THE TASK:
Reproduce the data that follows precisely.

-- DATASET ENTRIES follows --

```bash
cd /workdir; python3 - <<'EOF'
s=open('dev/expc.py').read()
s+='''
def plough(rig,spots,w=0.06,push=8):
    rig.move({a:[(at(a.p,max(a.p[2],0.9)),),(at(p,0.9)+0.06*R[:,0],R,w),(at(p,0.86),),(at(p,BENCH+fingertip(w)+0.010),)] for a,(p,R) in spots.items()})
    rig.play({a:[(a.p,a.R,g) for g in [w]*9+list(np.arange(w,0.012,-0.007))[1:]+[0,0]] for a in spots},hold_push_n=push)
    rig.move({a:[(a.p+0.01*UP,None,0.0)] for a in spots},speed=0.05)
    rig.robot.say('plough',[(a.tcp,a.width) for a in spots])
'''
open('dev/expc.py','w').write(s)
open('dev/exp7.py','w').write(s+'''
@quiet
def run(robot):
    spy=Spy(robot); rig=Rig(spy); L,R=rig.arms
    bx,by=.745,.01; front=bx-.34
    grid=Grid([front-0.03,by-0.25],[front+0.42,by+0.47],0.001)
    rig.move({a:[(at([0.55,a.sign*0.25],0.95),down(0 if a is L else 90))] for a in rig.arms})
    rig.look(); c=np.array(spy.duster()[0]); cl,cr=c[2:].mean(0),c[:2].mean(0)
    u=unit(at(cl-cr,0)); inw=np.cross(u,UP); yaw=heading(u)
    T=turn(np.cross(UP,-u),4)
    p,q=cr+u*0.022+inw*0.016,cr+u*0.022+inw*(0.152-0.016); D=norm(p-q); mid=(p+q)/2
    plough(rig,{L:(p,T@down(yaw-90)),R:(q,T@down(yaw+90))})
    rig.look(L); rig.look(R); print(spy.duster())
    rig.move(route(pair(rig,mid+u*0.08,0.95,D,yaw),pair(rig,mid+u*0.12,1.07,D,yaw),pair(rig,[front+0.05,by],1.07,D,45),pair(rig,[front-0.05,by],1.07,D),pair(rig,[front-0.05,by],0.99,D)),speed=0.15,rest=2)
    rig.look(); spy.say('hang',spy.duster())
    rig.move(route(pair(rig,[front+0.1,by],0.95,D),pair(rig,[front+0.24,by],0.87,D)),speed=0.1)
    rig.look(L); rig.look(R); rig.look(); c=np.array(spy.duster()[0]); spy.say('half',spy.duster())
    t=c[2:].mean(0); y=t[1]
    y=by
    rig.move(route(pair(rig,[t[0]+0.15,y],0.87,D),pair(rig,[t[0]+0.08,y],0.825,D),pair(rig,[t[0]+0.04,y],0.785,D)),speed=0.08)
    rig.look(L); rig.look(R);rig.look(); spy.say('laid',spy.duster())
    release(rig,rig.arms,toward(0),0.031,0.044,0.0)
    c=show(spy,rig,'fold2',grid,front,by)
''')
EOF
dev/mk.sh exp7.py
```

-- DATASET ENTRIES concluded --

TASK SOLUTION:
```bash
cd /workdir; python3 - <<'EOF'
s=open('dev/expc.py').read()
s+='''
def plough(rig,spots,w=0.06,push=8):
    rig.move({a:[(at(a.p,max(a.p[2],0.9)),),(at(p,0.9)+0.06*R[:,0],R,w),(at(p,0.86),),(at(p,BENCH+fingertip(w)+0.010),)] for a,(p,R) in spots.items()})
    rig.play({a:[(a.p,a.R,g) for g in [w]*9+list(np.arange(w,0.012,-0.007))[1:]+[0,0]] for a in spots},hold_push_n=push)
    rig.move({a:[(a.p+0.01*UP,None,0.0)] for a in spots},speed=0.05)
    rig.robot.say('plough',[(a.tcp,a.width) for a in spots])
'''
open('dev/expc.py','w').write(s)
open('dev/exp7.py','w').write(s+'''
@quiet
def run(robot):
    spy=Spy(robot); rig=Rig(spy); L,R=rig.arms
    bx,by=.745,.01; front=bx-.34
    grid=Grid([front-0.03,by-0.25],[front+0.42,by+0.47],0.001)
    rig.move({a:[(at([0.55,a.sign*0.25],0.95),down(0 if a is L else 90))] for a in rig.arms})
    rig.look(); c=np.array(spy.duster()[0]); cl,cr=c[2:].mean(0),c[:2].mean(0)
    u=unit(at(cl-cr,0)); inw=np.cross(u,UP); yaw=heading(u)
    T=turn(np.cross(UP,-u),4)
    p,q=cr+u*0.022+inw*0.016,cr+u*0.022+inw*(0.152-0.016); D=norm(p-q); mid=(p+q)/2
    plough(rig,{L:(p,T@down(yaw-90)),R:(q,T@down(yaw+90))})
    rig.look(L); rig.look(R); print(spy.duster())
    rig.move(route(pair(rig,mid+u*0.08,0.95,D,yaw),pair(rig,mid+u*0.12,1.07,D,yaw),pair(rig,[front+0.05,by],1.07,D,45),pair(rig,[front-0.05,by],1.07,D),pair(rig,[front-0.05,by],0.99,D)),speed=0.15,rest=2)
    rig.look(); spy.say('hang',spy.duster())
    rig.move(route(pair(rig,[front+0.1,by],0.95,D),pair(rig,[front+0.24,by],0.87,D)),speed=0.1)
    rig.look(L); rig.look(R); rig.look(); c=np.array(spy.duster()[0]); spy.say('half',spy.duster())
    t=c[2:].mean(0); y=t[1]
    y=by
    rig.move(route(pair(rig,[t[0]+0.15,y],0.87,D),pair(rig,[t[0]+0.08,y],0.825,D),pair(rig,[t[0]+0.04,y],0.785,D)),speed=0.08)
    rig.look(L); rig.look(R);rig.look(); spy.say('laid',spy.duster())
    release(rig,rig.arms,toward(0),0.031,0.044,0.0)
    c=show(spy,rig,'fold2',grid,front,by)
''')
EOF
dev/mk.sh exp7.py
```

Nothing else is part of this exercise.